Species and ecosystems within any MPA will have some capacity to adapt to climate change. The question is how much, and how can we use, preserve or enhance this capacity through MPA management and design?

MPA managers face two key challenges: 

1. How to manage adaptation of living organisms within the MPA, particularly as changing conditions lead to a shift from the prior “pristine community” to new ones better fitted to emerging climates, though likely less diverse (Portner et al., 2021)

2. How to incorporate change in the management structures themselves (Wilson et al., 2020). 

Adaptive management and MPAs

Having a wide range of habitats in an MPA, often referred to as “representation”, promotes microclimatic variability and high diversity of individuals and species. This enhances the overall adaptive capacity of the community. For example, complex archipelagos contain many more reef habitats than a straight continental coastline, and may show higher resilience to climate threats.

MPAs with a highly intact biota (that is, the species naturally found in that area at ‘normal’ abundances) in a relatively undisturbed context may contain maximum species diversity as well as genetic variability. They may also provide larval sources that can help other locations recover after major disturbances.
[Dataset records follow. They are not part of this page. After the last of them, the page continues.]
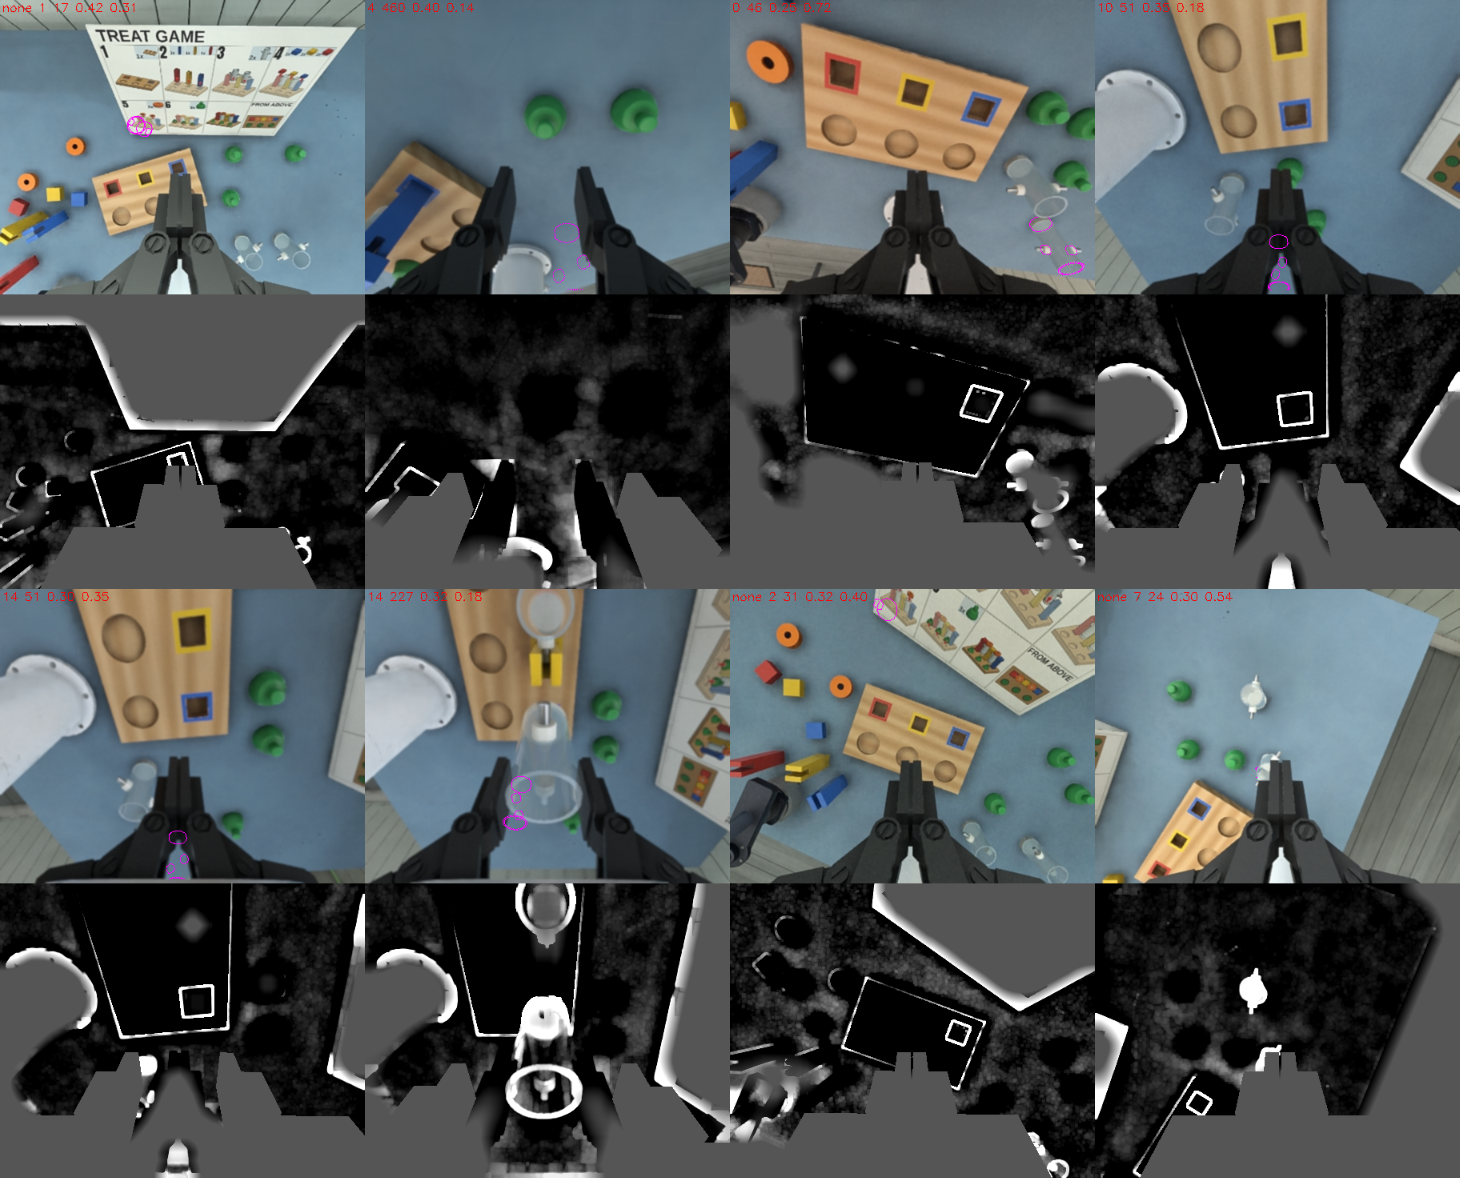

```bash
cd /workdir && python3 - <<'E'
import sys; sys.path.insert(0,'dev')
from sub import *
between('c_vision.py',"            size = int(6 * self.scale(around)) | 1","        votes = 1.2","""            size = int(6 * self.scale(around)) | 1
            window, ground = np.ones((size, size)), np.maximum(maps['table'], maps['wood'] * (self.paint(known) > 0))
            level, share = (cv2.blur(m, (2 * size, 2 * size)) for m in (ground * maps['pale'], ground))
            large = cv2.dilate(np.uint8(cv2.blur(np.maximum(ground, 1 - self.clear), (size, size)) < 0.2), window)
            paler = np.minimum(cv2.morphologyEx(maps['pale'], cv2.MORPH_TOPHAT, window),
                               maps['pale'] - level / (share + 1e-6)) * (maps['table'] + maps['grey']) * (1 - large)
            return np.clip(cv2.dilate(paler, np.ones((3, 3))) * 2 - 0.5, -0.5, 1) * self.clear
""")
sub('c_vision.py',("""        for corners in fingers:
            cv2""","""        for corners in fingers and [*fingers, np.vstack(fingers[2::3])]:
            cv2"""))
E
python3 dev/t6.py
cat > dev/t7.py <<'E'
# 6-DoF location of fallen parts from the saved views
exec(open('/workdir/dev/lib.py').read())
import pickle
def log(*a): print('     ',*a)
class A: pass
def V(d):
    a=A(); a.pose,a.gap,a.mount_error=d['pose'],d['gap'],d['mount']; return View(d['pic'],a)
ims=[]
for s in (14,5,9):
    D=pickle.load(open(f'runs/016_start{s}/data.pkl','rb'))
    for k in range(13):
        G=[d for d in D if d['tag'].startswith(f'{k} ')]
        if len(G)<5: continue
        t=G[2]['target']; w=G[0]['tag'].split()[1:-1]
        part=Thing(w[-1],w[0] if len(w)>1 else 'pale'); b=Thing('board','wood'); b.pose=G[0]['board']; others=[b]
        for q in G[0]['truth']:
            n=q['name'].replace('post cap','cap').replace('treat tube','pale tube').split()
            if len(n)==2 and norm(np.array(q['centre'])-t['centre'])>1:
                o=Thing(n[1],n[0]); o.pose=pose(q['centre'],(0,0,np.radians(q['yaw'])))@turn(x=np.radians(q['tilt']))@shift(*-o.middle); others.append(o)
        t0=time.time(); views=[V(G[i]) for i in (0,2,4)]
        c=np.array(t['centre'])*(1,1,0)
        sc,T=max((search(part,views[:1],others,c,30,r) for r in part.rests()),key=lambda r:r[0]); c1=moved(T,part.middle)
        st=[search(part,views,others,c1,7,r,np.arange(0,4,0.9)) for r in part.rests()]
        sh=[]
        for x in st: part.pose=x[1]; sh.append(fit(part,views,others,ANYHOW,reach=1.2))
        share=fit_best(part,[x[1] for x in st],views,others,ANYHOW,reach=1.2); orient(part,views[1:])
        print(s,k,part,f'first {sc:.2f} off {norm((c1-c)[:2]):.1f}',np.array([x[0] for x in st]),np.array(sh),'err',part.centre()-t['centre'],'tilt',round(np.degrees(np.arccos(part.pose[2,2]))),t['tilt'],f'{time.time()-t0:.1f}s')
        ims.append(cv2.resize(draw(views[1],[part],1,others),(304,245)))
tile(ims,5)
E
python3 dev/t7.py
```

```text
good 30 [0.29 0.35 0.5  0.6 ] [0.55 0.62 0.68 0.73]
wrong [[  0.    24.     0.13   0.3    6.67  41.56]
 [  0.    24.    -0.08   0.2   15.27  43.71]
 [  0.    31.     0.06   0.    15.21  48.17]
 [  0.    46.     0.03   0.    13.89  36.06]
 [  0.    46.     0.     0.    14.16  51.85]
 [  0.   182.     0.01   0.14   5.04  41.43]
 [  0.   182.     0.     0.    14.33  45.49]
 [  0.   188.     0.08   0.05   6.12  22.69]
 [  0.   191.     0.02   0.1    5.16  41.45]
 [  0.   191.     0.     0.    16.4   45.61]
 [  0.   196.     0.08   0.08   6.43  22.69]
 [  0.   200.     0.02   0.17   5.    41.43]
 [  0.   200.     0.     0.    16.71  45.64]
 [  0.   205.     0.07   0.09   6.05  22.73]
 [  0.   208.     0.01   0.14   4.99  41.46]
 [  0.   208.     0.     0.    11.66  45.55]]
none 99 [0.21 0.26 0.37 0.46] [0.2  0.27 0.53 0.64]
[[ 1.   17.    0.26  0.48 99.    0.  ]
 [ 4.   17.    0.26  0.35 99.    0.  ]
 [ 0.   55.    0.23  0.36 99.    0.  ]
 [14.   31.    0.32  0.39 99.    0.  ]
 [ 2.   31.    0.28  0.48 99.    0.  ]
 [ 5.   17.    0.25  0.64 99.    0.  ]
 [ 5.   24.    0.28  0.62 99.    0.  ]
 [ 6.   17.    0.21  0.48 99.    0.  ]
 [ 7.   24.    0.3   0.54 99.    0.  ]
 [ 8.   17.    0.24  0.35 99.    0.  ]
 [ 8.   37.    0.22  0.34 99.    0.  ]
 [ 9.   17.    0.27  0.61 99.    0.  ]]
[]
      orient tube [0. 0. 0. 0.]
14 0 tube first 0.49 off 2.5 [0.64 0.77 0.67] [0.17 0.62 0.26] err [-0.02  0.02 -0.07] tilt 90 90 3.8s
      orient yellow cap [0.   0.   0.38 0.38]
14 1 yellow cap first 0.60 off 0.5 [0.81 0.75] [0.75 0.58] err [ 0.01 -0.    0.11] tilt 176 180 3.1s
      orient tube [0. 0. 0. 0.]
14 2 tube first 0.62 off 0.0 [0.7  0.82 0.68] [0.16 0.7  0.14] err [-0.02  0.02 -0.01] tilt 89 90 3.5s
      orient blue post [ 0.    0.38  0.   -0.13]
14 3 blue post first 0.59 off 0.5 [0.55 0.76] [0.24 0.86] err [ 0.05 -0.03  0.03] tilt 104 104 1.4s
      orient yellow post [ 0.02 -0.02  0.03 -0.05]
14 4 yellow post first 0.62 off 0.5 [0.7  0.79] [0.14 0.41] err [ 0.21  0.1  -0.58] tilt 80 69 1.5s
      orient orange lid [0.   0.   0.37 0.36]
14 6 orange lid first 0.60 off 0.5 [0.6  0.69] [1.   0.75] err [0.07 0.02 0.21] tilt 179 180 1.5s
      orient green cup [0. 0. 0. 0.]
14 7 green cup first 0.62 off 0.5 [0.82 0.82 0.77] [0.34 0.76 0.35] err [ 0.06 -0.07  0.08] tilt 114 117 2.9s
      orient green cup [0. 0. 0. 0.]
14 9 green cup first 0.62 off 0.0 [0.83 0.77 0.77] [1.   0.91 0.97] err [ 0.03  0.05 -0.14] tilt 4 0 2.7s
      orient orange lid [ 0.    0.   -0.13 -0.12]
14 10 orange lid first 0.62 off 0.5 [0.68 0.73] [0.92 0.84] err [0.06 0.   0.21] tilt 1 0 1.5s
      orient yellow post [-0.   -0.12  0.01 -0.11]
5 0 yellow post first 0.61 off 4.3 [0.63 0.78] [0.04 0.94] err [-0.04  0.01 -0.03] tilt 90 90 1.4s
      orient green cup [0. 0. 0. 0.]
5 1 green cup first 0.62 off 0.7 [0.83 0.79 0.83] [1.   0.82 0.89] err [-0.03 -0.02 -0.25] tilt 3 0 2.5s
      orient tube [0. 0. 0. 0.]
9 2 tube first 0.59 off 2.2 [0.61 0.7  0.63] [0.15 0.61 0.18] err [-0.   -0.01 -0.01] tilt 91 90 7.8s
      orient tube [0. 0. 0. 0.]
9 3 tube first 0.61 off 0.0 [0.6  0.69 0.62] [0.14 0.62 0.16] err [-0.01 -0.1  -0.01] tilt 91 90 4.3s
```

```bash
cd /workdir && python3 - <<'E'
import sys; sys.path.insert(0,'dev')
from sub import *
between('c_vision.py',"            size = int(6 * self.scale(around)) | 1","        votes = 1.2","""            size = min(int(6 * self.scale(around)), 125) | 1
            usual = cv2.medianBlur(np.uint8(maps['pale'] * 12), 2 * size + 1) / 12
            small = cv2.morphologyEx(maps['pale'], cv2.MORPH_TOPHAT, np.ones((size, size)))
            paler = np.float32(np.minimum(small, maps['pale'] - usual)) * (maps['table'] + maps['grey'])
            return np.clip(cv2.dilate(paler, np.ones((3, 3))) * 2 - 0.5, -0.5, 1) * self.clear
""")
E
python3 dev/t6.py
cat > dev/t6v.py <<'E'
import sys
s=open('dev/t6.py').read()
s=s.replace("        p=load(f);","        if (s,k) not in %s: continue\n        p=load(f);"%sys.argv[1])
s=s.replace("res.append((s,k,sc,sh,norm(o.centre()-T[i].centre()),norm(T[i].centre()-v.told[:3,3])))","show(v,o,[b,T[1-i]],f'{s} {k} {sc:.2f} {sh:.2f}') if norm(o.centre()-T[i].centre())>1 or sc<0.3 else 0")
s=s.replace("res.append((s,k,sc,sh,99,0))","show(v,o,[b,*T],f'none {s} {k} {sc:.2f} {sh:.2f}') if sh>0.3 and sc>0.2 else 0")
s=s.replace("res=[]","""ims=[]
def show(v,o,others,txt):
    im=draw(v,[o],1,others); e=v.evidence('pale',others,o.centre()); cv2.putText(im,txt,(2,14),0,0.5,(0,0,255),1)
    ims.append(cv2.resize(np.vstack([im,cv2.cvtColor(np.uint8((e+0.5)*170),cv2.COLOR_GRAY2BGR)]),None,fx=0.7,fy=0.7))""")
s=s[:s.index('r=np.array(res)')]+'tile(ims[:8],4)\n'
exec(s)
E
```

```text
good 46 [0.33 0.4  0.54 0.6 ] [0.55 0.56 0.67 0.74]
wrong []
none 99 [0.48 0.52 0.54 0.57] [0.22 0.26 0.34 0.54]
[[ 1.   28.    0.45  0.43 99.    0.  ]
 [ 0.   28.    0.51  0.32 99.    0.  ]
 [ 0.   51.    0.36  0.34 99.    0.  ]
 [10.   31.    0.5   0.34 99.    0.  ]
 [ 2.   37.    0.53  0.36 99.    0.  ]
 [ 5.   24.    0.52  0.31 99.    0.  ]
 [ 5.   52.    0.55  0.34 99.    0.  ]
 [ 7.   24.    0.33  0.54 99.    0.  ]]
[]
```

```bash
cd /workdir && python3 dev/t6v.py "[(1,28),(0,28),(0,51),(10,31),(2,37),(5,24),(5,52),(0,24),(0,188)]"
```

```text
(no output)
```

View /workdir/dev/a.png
However, the presence of species with low resistance to stress that are “naïve” to climate change may result in large losses when climate impacts are first experienced. 

The management structures of an MPA also affect its adaptive capacity. These include its boundaries, zoning, regulations and constraints imposed on users, and the amount of flexibility managers have to respond to events. 

How can I improve the adaptive capacity of my MPA to climate change? 

Biological adaptation occurs through multiple pathways. Moderate levels of stress may enhance adaptive responses as species adjust to changes (acclimation), building up a tolerance “buffer”. Genetic adaptation may also contribute through the selection of individuals that successfully reproduce and pass their genes to the next generation. Although experimentation on such adaptive responses is widespread, successes in field trials may not scale up to the level of an MPA or region. These types of evolutionary responses are also slow relative to the pace of climate change and compounding factors, so may have little impact. 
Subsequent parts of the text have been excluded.